Hédi Khelil
8 Novembre 2003
Dans la mise à jour d'un film, on sait l'importance capitale qu'accordent les sociétés de production occidentales à des travaux qui interviennent dans la dernière phase et dont peut dépendre la carrière d'un film, à savoir l'affiche, par exemple, ou le sous-titrage. Sous nos cieux, il est dommage, mis à part quelques exceptions, que de telles tâches ne soient pas envisagées avec l'attention et la conscience professionnelle requises.
La plupart des films tunisiens, des plus anciens aux plus récents, souffrent de toute évidence d'un problème d'adaptation des dialogues en arabe à la langue française et de défaillances incalculables au niveau des sous-titres. Si les films de certains cinéastes tunisiens professionnels qui sont de très bons francophones tels Moufida Tlatli, Abdellatif Ben Ammar, Férid Boughedir, Naceur Khémir et autres, s'illustrent par un sous-titrage impeccable, ce n'est malheureusement pas le cas d'autres cinéastes qui, par ignorance ou pressés par des contraintes diverses, accomplissent ce travail au pied levé dans l'improvisation et la précipitation les plus totales.
Les sous-titres de plusieurs films tunisiens, entre courts et longs-métrages, sont bourrés de fautes d'expression et d'orthographe. Les exemples à cet égard sont nombreux et il serait fastidieux d'en faire un inventaire exhaustif. Dans un court-métrage de fiction réalisé récemment par un jeune cinéaste qui en est à son premier opus, une jeune fille accompagnée de son amoureux entrent par effraction, la nuit, dans une salle de théâtre. A un certain moment de leur virée nocturne, la comédienne chuchote à son compagnon cette expression dialectale : «Chichlkoû binâ», c'est-à-dire qu'ils «vont nous voir» ou «s'apercevoir de notre présence».

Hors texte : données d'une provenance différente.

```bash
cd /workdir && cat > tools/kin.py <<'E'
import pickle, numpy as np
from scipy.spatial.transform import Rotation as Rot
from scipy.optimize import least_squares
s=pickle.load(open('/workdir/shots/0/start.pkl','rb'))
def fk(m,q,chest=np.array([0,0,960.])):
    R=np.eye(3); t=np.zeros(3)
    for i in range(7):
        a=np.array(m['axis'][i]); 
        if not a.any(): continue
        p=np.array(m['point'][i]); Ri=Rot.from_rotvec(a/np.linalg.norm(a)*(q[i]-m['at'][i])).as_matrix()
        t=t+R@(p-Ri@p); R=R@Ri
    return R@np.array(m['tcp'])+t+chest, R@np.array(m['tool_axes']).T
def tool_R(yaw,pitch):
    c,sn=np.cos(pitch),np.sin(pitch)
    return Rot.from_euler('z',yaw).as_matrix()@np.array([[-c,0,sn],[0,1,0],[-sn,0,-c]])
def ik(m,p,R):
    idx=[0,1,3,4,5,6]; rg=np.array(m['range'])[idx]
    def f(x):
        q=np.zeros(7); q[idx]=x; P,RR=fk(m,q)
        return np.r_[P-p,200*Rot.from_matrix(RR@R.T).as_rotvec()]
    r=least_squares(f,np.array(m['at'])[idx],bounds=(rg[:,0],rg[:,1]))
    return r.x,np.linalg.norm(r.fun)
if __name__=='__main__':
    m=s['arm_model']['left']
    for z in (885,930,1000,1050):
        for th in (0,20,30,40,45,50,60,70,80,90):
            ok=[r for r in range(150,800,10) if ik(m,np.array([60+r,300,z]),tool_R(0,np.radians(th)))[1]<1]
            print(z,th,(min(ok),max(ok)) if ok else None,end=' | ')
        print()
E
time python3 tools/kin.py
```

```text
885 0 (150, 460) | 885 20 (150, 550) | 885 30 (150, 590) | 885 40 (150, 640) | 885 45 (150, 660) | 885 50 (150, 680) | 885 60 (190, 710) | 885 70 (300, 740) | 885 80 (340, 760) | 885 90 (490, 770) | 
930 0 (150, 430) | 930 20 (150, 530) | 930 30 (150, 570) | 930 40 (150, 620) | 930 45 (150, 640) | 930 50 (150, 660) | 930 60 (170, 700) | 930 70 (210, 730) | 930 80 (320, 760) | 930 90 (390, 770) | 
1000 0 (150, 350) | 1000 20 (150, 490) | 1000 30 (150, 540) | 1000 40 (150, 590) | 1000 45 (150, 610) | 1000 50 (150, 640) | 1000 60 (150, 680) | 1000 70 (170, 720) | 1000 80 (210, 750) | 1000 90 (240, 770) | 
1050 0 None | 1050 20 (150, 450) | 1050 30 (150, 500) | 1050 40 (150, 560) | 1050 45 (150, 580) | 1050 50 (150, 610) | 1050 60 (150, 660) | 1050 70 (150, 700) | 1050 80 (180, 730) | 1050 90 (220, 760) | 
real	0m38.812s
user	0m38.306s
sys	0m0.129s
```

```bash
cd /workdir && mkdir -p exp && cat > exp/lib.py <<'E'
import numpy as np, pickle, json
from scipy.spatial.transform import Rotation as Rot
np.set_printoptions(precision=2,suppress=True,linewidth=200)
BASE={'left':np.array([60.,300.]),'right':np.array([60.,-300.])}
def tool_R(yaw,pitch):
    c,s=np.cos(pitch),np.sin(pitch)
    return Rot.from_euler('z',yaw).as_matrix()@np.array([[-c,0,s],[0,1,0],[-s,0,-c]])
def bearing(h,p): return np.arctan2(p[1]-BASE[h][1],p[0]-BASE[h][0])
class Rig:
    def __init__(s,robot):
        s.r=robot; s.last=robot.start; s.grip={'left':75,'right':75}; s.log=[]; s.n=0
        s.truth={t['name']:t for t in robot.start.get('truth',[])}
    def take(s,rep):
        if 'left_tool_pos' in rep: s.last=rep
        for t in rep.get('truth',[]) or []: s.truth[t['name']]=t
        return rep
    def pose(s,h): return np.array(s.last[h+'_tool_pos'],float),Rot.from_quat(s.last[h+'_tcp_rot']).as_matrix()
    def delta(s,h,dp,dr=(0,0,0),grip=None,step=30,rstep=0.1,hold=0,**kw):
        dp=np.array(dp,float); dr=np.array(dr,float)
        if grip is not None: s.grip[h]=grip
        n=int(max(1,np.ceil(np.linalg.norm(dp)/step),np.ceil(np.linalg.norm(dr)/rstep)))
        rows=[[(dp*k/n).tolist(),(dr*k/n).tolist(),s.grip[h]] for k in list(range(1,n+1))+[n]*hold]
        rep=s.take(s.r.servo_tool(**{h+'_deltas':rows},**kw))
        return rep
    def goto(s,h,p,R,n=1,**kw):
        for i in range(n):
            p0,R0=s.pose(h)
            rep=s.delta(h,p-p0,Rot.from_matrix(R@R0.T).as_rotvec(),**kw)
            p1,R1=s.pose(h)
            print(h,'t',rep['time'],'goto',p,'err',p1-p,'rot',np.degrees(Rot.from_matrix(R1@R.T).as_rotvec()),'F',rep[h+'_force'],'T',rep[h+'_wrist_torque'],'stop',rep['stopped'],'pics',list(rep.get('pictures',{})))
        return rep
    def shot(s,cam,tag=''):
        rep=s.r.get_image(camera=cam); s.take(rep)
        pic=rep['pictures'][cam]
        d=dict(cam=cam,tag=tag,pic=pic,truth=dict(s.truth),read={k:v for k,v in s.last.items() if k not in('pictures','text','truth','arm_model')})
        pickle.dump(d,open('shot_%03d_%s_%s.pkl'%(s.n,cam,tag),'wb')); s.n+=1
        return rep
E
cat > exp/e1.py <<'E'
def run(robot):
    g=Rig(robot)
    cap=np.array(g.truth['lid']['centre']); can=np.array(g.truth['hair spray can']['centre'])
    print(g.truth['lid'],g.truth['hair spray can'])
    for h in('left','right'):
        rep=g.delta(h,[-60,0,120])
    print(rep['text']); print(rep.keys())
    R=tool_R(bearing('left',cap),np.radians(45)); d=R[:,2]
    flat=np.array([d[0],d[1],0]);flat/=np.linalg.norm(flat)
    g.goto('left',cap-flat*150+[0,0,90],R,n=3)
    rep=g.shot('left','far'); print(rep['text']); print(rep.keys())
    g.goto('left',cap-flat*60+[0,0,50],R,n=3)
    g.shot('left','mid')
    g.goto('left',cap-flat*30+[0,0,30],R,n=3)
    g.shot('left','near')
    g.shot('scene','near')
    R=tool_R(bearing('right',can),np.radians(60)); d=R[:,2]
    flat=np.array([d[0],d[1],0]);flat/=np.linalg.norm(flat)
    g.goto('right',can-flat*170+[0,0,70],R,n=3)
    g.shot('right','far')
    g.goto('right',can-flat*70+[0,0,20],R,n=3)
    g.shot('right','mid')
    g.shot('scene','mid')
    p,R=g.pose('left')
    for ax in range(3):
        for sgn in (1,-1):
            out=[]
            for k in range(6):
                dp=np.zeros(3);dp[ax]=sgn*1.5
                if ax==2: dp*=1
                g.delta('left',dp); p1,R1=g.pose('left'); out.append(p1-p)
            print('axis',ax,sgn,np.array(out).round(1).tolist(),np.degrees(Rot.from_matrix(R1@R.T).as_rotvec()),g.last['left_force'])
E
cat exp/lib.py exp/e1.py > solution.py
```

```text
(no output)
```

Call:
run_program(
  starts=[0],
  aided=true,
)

La traduction qui s'inscrit en bas de l'écran est la suivante : «On va nous noter». Ce n'est pas parce que le sous-titre ne doit pas excéder les 38 lettres d'usage et les 4 ou 5 secondes imparties à l'apparition du texte qu'il faudrait être nécessairement expéditif et désinvolte. Cela, sans compter les innombrables fautes de grammaire et de syntaxe qui émaillent les sous-titres.
Dans le budget global alloué à la réalisation d'un film, une somme conséquente devrait être consacrée, d'une manière ou d'une autre, aux sous-titres, entre autres. La bonne tenue d'un film tunisien, à l'étranger ou sur des chaînes européennes, n'est pas un atout négligeable. Les cinéastes ont évidemment un droit de regard sur le sous-titrage proposé, mais certains d'entre eux devraient avoir l'intelligence et la sagesse de confier de pareilles tâches à des spécialistes expérimentés et rodés.